The rain over the past few days has me remembering last November when the weather system known as an atmospheric river caused such damage and chaos in the province. I’d listen to the news and when it seemed that things couldn’t get worse, they got worse. Whole rivers were rerouted. Portions of Highway 8 and surrounding ranches, pastures, hillsides, collapsed into the Nicola River. If you’ve read Blue Portugal and Other Essays, you might remember the section of “How Rivers Break Away and Meet Again” about that length of Highway 8 in my family’s history of beloved places, written a few years before last fall, but somehow part of the ongoing story of rivers and what they mean to us over time. In November last year I’d begun to think about a quilt using red strips and blue ones, inspired, at first, by my regular swims from October til May in our local pool. I began these swims because of a venous issue and for a time I swam reluctantly because a pool with straight lanes felt like anathema to me. The idea of wearing a bathing suit in a bright public place: yikes. I was wrong though. No one is looking at a woman in her 60s in a black bathing suit. I should have known I’d become invisible. So I find my lane, swim, and it’s made all the difference. I wanted to think about that as I stitched. But then the news turned my attention to raging rivers and ranches washed away, highways collapsing, bridges tumbled into water.
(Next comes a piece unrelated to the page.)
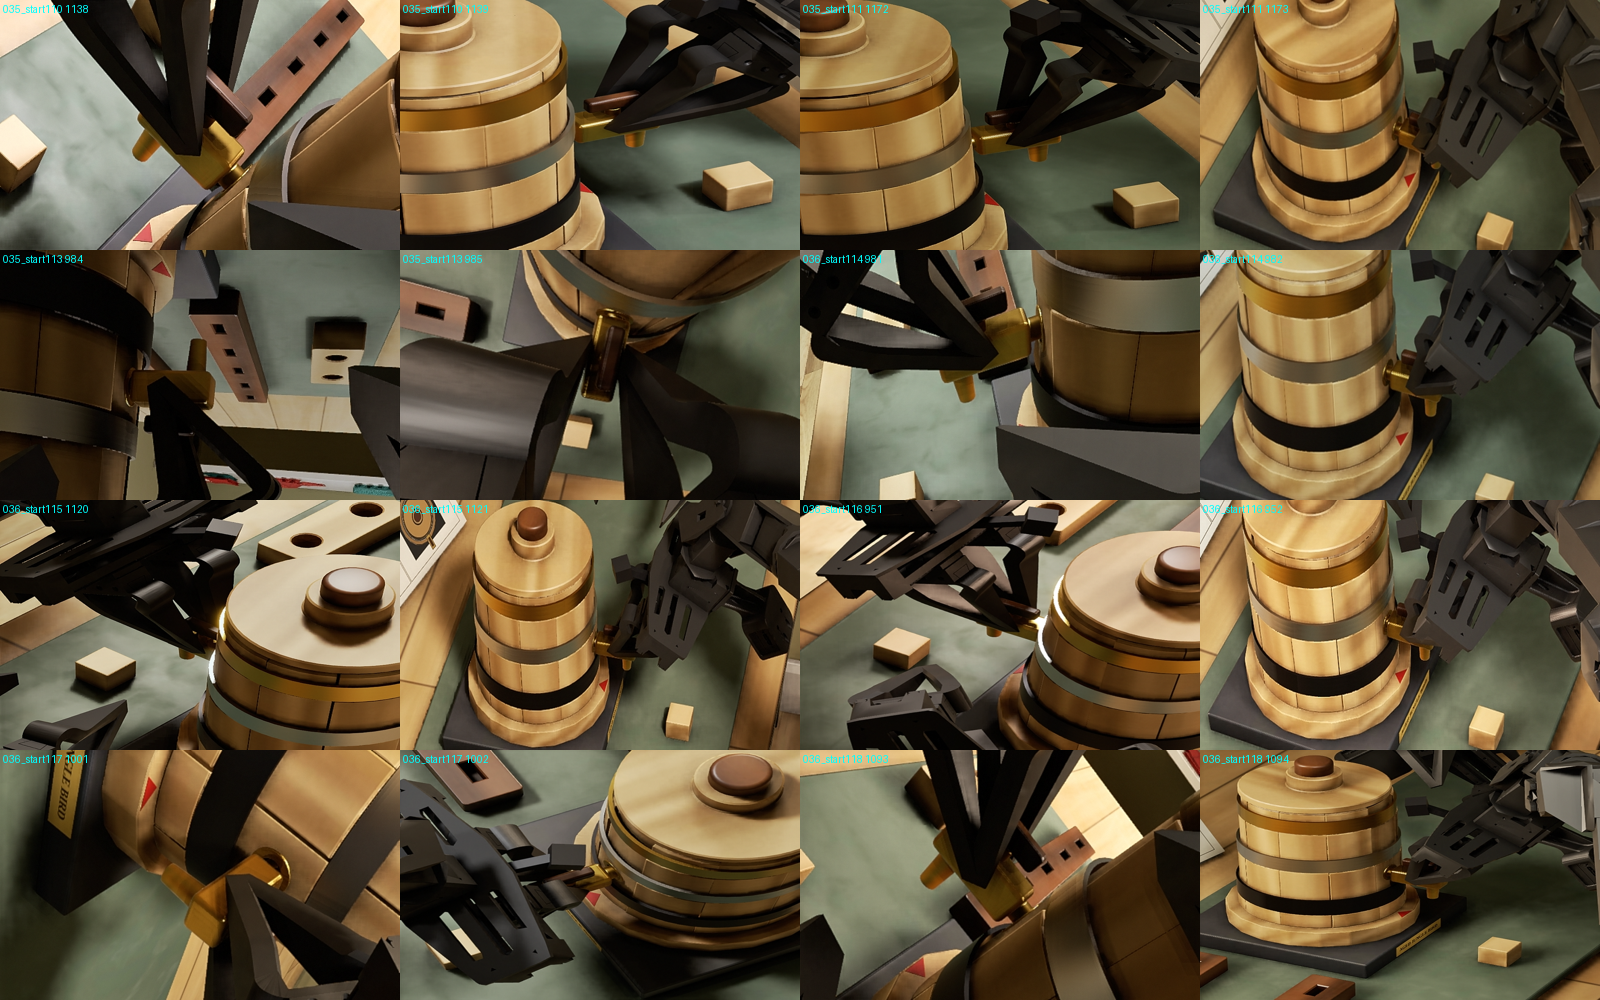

The top of the quilt was still a composition of lines, red ones, blue Japanese cottons, but I found a length of soft cotton, something I’d put into the dye vat after it was almost worn out, so the resulting blue is quiet, but I’d forgotten I’d batiked salmon on the surface, forgotten until I spread out the cotton to see if I had enough for a quilt back. I did, and I thought how appropriate those ghostly fish were, considering how many newly-laid salmon eggs were being washed away in those river systems.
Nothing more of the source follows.